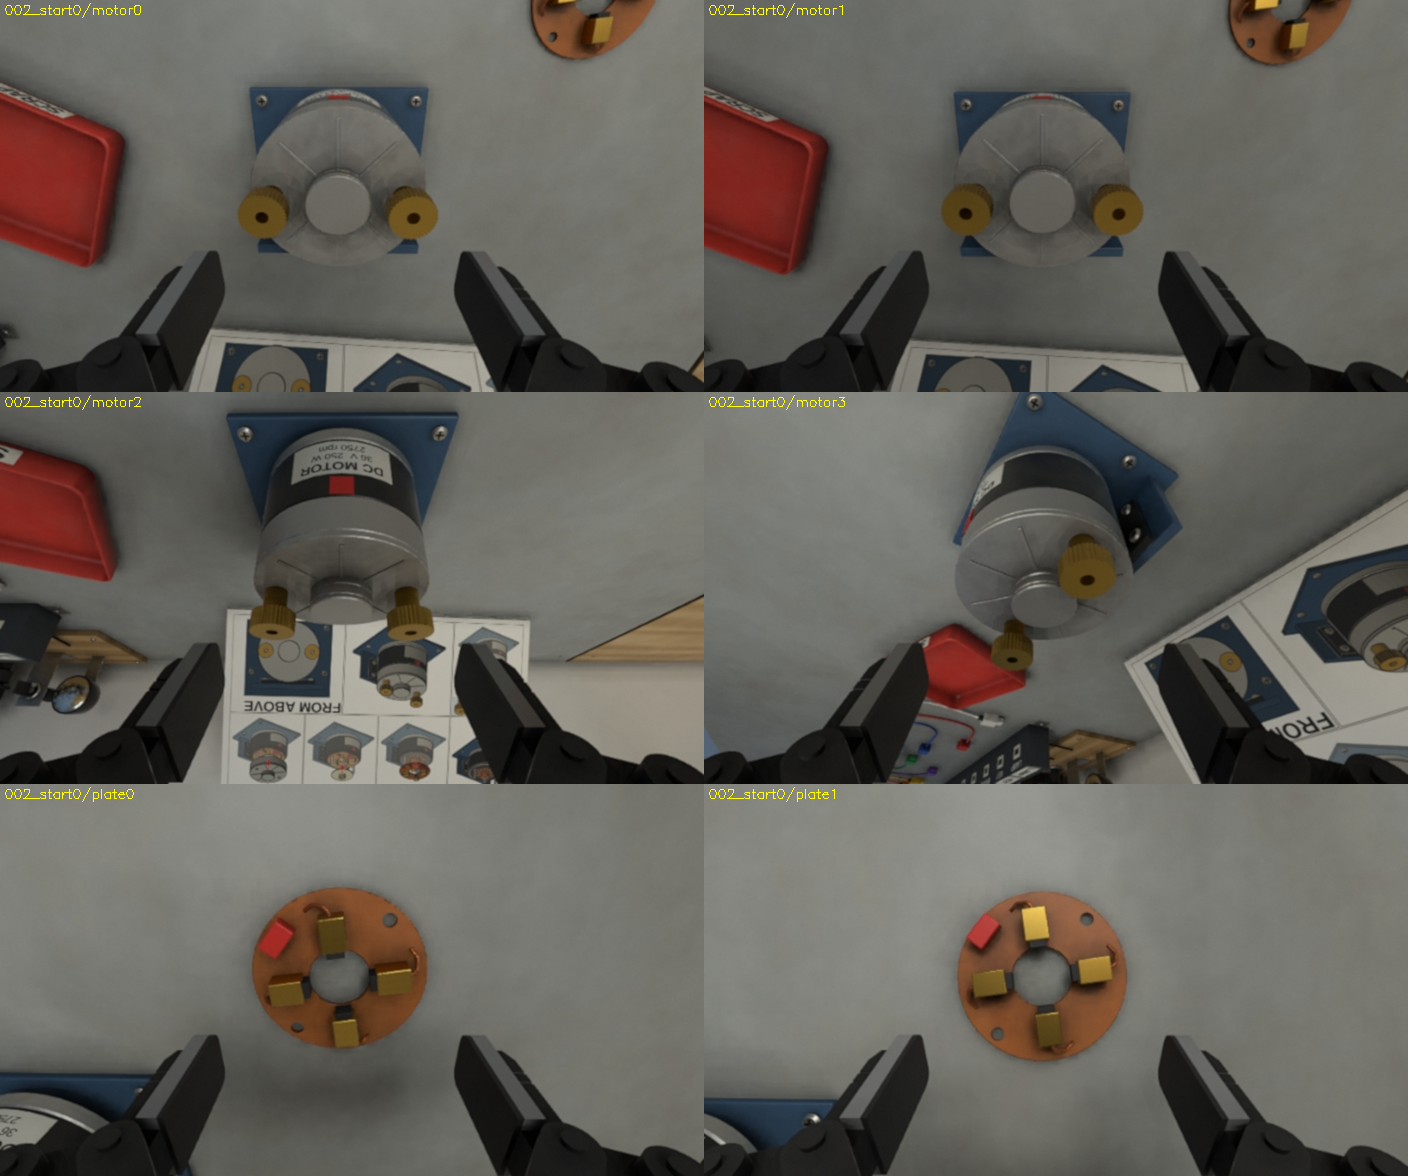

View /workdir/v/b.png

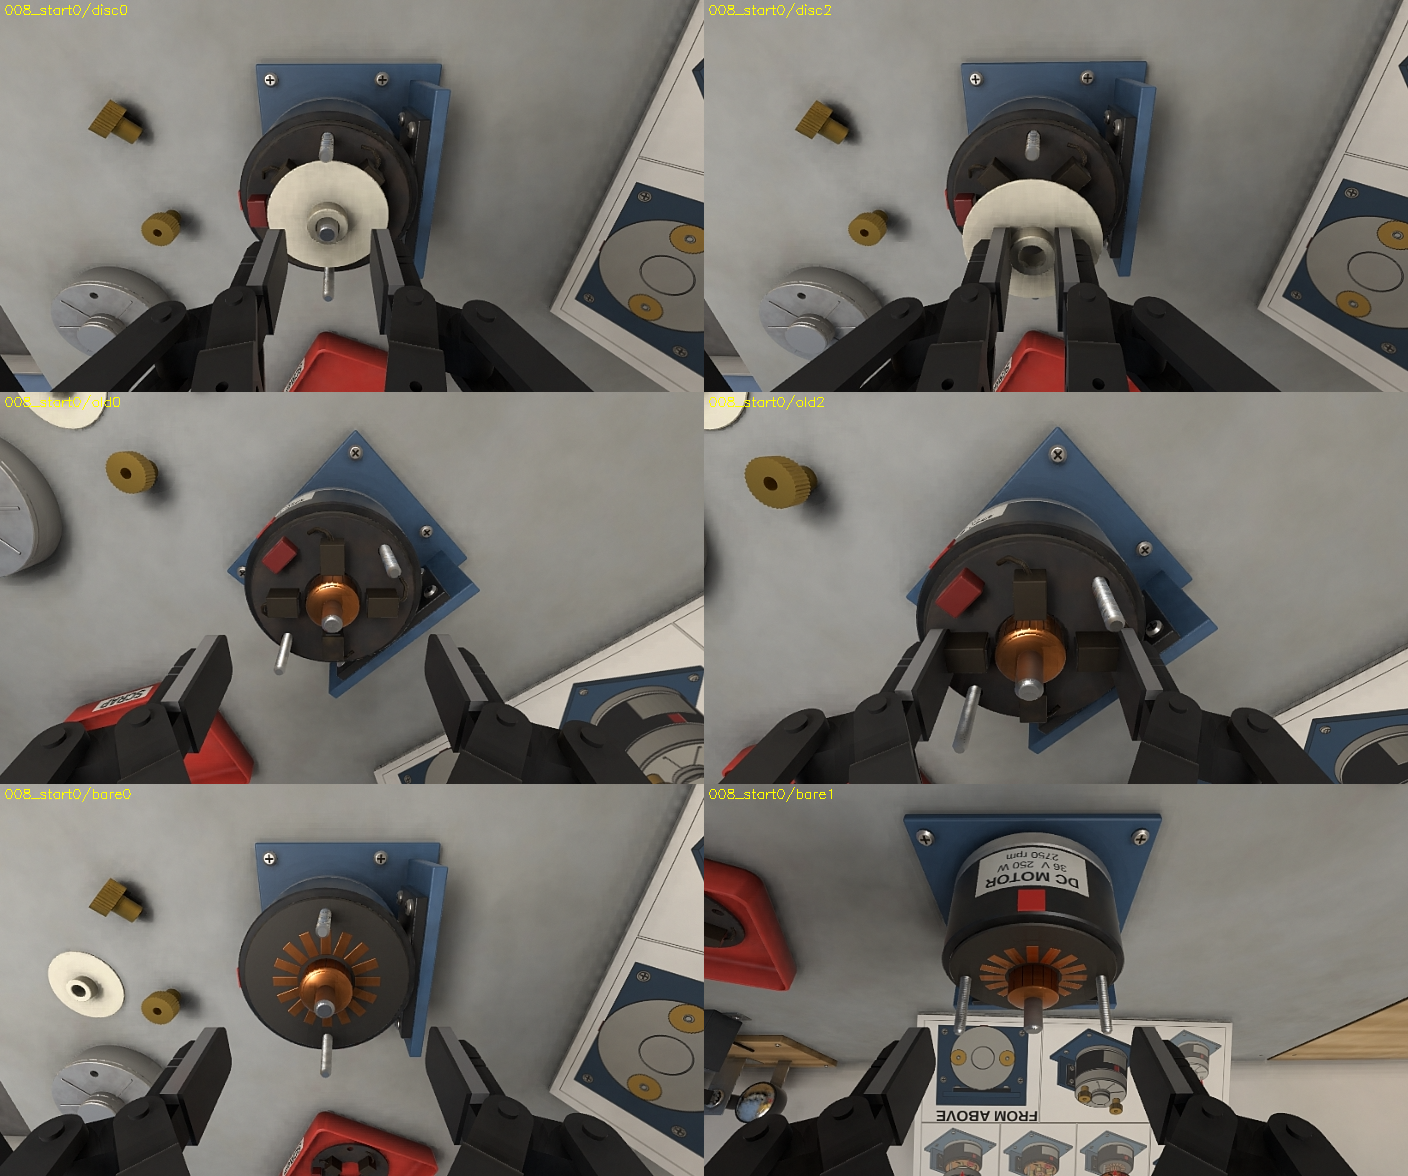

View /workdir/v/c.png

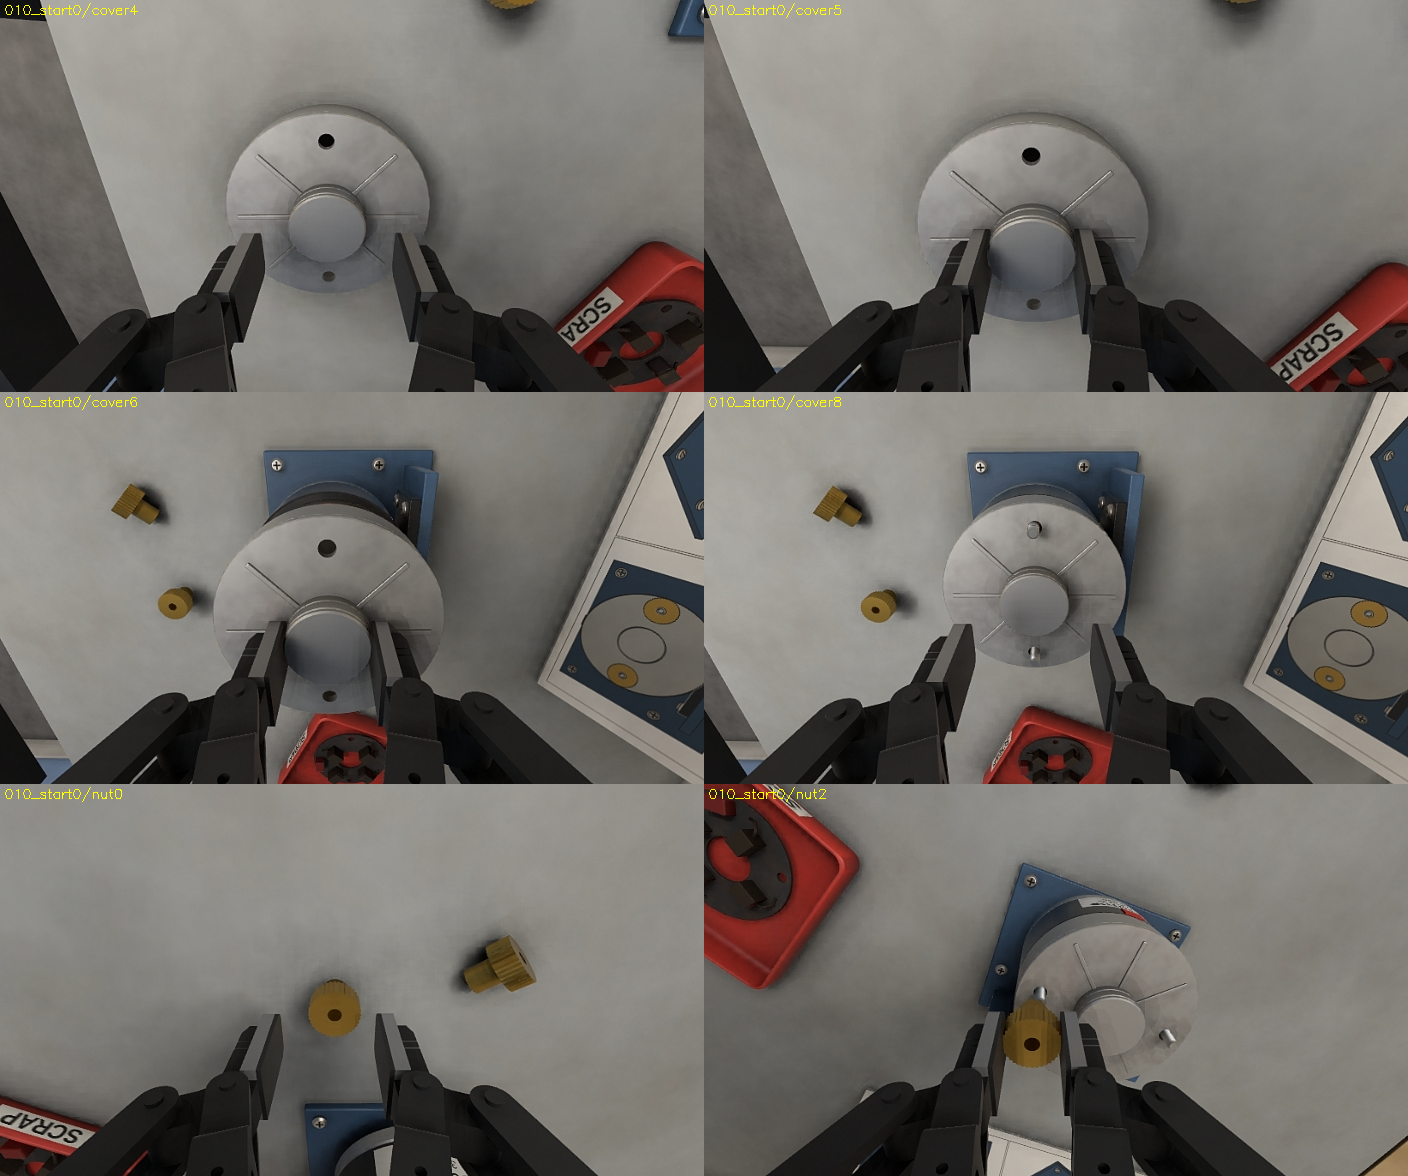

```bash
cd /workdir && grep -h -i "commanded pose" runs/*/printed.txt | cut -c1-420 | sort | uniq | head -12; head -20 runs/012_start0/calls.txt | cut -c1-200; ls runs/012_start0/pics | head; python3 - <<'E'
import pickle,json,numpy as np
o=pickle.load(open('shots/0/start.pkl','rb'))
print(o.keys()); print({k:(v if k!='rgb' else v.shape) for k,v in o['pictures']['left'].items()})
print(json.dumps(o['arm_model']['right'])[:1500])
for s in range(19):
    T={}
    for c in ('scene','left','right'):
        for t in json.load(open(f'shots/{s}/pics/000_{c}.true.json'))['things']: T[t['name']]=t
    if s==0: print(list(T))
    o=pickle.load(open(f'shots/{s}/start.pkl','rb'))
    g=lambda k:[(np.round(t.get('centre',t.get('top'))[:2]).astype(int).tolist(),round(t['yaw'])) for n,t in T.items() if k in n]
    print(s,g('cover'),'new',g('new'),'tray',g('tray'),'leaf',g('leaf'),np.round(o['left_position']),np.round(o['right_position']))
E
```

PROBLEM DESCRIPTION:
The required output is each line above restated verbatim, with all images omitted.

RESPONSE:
View /workdir/v/b.png


View /workdir/v/c.png


```bash
cd /workdir && grep -h -i "commanded pose" runs/*/printed.txt | cut -c1-420 | sort | uniq | head -12; head -20 runs/012_start0/calls.txt | cut -c1-200; ls runs/012_start0/pics | head; python3 - <<'E'
import pickle,json,numpy as np
o=pickle.load(open('shots/0/start.pkl','rb'))
print(o.keys()); print({k:(v if k!='rgb' else v.shape) for k,v in o['pictures']['left'].items()})
print(json.dumps(o['arm_model']['right'])[:1500])
for s in range(19):
    T={}
    for c in ('scene','left','right'):
        for t in json.load(open(f'shots/{s}/pics/000_{c}.true.json'))['things']: T[t['name']]=t
    if s==0: print(list(T))
    o=pickle.load(open(f'shots/{s}/start.pkl','rb'))
    g=lambda k:[(np.round(t.get('centre',t.get('top'))[:2]).astype(int).tolist(),round(t['yaw'])) for n,t in T.items() if k in n]
    print(s,g('cover'),'new',g('new'),'tray',g('tray'),'leaf',g('leaf'),np.round(o['left_position']),np.round(o['right_position']))
E
```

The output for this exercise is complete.